The misguided result of the majority’s approach can be seen in the figures involved in this case. In round numbers, petitioner paid $4,000 for the stolen property, sold it for $8,000, and was sued and held liable for $20,000, exclusive of costs. Petitioner expended a total of $24,000, against which he had a receipt of only $8,000. This produced a net loss of $16,000 beyond that for which basis can be found. While in my opinion the entire $20,000 paid in damages is an ordinary loss, it would seem that, even if this view is not shared, at least the $16,000 paid by petitioner in excess of his receipt of $8,000 ought to be treated as a loss which arose from theft.

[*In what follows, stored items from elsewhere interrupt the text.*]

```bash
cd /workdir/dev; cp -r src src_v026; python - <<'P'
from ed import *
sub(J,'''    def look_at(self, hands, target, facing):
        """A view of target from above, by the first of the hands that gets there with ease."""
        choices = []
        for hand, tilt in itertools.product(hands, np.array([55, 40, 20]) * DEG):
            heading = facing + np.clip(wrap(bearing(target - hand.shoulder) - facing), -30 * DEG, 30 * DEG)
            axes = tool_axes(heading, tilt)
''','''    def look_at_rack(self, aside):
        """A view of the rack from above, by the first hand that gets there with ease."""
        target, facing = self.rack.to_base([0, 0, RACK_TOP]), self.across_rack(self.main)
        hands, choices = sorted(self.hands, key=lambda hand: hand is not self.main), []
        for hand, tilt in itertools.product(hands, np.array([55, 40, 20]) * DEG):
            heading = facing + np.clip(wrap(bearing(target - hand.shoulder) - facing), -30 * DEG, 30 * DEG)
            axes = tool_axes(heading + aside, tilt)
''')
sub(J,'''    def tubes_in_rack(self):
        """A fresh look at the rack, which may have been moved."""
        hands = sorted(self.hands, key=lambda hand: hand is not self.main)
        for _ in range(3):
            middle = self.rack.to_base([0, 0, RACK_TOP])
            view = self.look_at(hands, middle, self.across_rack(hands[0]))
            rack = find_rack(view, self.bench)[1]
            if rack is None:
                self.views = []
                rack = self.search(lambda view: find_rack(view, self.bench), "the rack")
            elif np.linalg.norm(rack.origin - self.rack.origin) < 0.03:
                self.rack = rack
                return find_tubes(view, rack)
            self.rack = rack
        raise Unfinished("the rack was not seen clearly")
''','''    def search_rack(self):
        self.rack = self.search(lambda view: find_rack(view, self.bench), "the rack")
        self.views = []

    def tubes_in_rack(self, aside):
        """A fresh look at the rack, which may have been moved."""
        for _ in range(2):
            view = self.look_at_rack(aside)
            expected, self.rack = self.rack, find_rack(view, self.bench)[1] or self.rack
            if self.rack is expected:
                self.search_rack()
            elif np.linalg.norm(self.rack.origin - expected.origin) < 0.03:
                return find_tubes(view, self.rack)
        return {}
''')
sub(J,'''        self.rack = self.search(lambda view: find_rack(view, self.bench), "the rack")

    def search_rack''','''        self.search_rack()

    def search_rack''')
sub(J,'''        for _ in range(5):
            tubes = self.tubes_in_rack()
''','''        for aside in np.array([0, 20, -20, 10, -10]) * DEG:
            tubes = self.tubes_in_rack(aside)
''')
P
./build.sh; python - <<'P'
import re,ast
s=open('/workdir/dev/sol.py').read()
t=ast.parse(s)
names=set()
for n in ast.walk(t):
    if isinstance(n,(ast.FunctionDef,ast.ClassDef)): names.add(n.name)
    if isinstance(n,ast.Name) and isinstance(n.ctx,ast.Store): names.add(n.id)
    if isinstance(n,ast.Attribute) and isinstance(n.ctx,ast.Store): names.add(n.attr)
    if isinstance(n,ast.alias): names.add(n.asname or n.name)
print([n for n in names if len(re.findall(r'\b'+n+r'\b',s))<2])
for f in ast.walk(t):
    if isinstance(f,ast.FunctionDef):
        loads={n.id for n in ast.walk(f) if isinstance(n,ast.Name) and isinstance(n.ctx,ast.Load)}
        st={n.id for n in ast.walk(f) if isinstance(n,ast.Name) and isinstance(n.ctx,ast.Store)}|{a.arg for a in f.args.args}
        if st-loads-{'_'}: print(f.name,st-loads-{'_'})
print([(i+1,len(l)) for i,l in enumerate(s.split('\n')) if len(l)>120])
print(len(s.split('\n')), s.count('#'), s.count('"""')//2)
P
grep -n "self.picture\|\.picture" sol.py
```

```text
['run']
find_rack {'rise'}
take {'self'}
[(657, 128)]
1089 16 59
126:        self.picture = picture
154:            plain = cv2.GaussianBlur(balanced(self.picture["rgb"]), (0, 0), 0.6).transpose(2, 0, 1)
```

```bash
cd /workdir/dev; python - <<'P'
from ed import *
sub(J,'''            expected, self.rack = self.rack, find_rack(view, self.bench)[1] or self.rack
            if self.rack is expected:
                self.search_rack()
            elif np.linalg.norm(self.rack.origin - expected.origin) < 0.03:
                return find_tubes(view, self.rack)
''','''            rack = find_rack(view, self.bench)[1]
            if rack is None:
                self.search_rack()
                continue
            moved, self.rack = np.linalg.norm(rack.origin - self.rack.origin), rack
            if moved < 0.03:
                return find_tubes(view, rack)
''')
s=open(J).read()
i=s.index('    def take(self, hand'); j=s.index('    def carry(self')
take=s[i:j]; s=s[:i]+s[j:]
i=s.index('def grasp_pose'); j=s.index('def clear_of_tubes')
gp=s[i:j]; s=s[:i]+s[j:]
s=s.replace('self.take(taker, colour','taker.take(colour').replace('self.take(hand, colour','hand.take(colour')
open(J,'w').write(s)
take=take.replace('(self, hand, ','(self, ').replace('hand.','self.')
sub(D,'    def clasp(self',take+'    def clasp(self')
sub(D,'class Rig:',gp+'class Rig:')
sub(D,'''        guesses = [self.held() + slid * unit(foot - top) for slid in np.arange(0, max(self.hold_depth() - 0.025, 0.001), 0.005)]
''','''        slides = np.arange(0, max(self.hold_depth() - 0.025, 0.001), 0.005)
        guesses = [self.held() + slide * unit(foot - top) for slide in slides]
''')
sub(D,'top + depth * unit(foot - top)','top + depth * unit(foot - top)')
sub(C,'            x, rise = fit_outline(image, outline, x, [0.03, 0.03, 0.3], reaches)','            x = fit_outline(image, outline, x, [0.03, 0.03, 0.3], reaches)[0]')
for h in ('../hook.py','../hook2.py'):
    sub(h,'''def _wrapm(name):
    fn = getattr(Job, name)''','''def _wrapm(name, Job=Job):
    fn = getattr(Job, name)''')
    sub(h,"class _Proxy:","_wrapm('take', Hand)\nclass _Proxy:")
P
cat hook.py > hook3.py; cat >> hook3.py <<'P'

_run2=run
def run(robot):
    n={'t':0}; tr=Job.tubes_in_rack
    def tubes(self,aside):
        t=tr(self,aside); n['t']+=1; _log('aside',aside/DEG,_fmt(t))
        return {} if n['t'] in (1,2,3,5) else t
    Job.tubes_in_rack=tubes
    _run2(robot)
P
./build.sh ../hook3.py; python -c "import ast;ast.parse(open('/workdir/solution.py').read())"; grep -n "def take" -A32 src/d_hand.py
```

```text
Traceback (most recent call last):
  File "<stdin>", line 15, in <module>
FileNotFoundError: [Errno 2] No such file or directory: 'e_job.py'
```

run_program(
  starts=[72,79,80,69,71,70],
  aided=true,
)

Fay, Wilbur, Chabot, Nims, and Clapp, JJ., agree with this dissent. 
      
       All section references are to the Internal Revenue Code of 1954 as amended and in effect during 1977.
     
      
       "Petitioner” will hereinafter refer to petitioner Ferris F. Boothe.
     
      
      
         Kisska v. Commissioner, T.C. Memo. 1981-655; Clay v. Commissioner, T.C. Memo. 1981-375.
     
      
       As in effect in 1977, sec. 165(c) (3) provided that casualty losses, including theft losses, were allowable as deductions only to the extent such losses excluded $100.
     
      
       Such amount would not be part of the plaintiff’s "damages” for petitioner’s breach of his warranty of title. Even absent any warranty of title, the $8,000 purchase price could presumably have been recovered from petitioner by the plaintiff on the ground of failure of consideration.
     
      
       Sec. 165(a) provides: "There shall be allowed as a deduction any loss sustained during the taxable year and not compensated for by insurance or otherwise.”
     
      
       The parties have stipulated as to the fact of theft under the described circumstances. However, because the stipulation was only for purposes of respondent’s motion for summary judgment, we are not bound thereby, and we consider the issue independently of the stipulation.
     
      
       The quoted statutes are from Kirby & Castle’s Digest of the Statutes of Arkansas, 1904. The same provisions were recodified as secs. 1784 and 1786 in King & Castle’s Digest of the Statutes of Arkansas, 1916.
     
      
       We note that our finding of theft is only for purposes of determination of petitioner’s tax liability and is not intended as a finding of criminal liability of Dooley, an issue which is beyond the purview of this Court. The evidentiary problems confronting the 1984 proving of an alleged 1916 larceny are undoubtedly numerous. Petitioner, however, need not offer sufficient evidence for a successful civil or criminal lawsuit in order to be entitled to a loss deduction. See Jacobson v. Commissioner, 73 T.C. 610, 613 (1979).